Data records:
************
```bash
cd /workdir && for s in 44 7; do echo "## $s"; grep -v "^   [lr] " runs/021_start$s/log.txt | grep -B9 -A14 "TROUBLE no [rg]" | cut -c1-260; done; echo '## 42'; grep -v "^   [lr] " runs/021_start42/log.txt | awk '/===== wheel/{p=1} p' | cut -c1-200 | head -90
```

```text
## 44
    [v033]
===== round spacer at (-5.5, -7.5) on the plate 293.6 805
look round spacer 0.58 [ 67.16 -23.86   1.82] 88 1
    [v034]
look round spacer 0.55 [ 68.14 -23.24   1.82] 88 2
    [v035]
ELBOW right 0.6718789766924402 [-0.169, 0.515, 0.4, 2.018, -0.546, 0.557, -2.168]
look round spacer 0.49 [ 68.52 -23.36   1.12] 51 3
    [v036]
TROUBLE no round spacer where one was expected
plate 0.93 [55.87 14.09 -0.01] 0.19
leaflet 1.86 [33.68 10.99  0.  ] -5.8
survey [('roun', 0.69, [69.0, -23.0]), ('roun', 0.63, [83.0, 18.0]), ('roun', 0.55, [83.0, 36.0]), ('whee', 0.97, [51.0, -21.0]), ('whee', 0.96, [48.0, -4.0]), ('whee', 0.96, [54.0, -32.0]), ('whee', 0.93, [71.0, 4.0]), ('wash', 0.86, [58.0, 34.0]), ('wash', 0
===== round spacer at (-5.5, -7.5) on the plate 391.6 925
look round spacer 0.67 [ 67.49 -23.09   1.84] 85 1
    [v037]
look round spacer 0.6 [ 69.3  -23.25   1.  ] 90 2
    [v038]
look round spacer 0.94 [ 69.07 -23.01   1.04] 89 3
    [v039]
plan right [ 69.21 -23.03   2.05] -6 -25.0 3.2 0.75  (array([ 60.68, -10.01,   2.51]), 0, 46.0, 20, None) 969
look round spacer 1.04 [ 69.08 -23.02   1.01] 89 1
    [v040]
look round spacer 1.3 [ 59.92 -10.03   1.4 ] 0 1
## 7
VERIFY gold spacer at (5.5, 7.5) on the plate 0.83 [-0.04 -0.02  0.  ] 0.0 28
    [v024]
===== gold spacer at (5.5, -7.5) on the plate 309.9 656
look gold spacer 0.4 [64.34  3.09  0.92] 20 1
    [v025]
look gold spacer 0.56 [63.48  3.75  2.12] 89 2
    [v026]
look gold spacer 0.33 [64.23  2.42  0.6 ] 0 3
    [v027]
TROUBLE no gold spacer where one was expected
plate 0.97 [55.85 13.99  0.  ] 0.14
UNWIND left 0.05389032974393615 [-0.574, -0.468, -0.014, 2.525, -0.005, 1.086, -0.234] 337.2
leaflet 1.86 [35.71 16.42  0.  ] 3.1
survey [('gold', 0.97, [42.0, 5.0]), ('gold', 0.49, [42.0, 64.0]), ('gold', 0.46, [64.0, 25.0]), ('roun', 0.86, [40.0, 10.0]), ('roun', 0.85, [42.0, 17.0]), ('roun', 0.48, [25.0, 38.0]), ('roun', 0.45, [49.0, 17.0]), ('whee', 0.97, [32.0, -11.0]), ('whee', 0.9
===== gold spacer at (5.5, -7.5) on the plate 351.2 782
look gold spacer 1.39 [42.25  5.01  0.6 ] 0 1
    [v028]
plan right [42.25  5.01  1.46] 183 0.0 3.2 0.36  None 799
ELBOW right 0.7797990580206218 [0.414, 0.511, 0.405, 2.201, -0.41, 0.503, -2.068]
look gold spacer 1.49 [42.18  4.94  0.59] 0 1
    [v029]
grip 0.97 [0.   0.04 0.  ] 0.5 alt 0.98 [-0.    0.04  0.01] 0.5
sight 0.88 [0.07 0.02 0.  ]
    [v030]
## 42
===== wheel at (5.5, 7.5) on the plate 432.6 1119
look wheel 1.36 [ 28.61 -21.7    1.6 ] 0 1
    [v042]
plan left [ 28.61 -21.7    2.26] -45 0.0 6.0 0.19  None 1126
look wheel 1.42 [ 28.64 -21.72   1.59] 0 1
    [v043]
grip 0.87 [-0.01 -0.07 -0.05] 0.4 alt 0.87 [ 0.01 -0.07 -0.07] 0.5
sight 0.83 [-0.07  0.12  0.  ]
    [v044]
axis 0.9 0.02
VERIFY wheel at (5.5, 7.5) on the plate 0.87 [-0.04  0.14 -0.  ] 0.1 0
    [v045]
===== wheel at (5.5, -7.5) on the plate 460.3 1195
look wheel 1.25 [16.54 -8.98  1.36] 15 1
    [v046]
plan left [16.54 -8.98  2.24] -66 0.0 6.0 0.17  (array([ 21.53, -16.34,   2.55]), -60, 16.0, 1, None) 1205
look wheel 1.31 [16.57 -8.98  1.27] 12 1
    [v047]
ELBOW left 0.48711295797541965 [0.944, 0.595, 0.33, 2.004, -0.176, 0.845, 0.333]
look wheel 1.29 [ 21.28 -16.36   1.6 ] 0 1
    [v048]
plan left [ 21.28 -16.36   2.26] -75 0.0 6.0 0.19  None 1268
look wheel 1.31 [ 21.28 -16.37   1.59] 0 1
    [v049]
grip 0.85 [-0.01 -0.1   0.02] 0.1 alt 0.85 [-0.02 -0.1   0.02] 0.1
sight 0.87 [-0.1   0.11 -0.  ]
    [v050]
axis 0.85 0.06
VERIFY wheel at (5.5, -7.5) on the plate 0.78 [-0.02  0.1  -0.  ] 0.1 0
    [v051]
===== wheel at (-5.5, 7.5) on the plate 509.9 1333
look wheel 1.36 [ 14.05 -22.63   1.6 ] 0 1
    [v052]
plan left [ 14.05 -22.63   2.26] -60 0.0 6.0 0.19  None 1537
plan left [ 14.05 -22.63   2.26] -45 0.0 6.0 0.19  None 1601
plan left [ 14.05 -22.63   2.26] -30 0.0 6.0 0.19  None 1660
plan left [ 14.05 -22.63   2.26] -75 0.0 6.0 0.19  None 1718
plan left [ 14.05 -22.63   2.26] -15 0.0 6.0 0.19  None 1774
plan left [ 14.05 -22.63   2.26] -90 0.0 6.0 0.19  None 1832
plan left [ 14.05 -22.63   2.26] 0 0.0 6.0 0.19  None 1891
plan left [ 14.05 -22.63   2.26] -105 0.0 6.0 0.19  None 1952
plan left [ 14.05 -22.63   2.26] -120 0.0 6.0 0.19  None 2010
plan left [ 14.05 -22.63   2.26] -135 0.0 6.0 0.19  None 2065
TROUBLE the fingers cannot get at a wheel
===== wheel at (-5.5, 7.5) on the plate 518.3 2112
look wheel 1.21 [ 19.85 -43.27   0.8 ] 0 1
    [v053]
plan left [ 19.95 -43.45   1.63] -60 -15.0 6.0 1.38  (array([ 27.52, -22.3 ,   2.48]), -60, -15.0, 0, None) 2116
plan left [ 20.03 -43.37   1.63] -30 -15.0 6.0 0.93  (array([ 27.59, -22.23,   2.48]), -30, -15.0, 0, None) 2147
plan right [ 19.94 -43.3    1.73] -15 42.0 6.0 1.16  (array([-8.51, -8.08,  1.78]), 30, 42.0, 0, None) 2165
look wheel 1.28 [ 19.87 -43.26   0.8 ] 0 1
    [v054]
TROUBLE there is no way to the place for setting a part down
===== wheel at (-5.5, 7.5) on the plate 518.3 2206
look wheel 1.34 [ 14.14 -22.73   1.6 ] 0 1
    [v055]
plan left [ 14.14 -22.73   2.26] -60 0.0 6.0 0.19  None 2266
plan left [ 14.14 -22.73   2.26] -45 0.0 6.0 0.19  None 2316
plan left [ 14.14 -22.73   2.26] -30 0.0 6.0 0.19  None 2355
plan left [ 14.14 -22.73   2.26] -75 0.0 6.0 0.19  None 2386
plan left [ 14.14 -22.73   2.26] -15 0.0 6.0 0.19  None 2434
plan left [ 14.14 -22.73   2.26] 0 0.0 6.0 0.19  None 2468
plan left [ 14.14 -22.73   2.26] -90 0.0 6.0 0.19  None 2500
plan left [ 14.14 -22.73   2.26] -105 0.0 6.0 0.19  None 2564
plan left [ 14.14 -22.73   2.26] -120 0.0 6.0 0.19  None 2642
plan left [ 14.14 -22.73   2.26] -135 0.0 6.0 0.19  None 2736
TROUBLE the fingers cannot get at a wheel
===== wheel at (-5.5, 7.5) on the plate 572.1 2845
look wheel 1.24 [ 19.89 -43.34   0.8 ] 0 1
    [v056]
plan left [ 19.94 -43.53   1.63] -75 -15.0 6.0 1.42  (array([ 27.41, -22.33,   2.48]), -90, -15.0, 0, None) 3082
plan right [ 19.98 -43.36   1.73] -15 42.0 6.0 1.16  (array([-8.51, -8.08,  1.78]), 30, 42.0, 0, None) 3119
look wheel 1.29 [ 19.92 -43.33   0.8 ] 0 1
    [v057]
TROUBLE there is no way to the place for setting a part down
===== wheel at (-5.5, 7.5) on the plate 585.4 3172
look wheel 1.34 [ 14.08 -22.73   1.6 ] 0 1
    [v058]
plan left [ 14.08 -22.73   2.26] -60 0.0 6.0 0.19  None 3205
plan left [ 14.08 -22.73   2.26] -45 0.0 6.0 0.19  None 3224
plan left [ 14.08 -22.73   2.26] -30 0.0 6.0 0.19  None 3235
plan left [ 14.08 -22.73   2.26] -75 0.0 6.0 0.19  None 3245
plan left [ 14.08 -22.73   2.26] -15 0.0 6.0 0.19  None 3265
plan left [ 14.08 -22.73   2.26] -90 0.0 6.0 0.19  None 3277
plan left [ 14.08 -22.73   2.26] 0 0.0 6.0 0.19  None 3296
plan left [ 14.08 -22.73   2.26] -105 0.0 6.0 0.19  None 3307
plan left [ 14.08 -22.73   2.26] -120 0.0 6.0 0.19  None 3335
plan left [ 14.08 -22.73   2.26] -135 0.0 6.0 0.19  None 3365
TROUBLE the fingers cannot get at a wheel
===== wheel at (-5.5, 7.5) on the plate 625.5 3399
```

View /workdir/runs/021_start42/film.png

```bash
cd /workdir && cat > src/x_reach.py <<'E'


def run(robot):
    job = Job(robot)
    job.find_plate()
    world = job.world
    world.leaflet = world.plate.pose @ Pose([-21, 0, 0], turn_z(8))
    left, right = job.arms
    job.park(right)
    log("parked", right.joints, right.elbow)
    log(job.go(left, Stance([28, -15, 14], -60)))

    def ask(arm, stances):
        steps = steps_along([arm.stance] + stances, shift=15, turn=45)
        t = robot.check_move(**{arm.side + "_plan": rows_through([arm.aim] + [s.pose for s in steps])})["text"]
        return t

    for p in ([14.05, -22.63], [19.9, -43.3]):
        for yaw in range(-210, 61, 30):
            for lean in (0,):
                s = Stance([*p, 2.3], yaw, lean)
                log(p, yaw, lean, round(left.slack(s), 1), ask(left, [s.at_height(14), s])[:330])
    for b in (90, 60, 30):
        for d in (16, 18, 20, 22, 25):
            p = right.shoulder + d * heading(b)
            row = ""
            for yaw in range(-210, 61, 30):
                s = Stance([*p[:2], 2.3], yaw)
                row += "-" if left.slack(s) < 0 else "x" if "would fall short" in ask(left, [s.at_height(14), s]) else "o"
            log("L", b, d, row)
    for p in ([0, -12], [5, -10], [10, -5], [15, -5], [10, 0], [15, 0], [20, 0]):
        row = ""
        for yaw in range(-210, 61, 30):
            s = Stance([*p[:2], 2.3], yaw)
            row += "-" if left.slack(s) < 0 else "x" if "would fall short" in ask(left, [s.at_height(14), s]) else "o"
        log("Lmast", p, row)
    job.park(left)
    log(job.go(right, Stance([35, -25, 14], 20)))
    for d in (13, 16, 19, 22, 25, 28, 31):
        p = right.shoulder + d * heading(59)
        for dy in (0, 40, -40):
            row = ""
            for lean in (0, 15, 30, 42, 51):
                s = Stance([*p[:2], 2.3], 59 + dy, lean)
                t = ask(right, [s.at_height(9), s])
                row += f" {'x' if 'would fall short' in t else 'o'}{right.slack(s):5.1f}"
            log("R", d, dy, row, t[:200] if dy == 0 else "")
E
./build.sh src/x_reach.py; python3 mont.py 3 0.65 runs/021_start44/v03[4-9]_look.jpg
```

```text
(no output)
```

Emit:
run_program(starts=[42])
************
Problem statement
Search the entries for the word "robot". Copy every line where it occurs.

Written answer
def run(robot):
    job = Job(robot)
        t = robot.check_move(**{arm.side + "_plan": rows_through([arm.aim] + [s.pose for s in steps])})["text"]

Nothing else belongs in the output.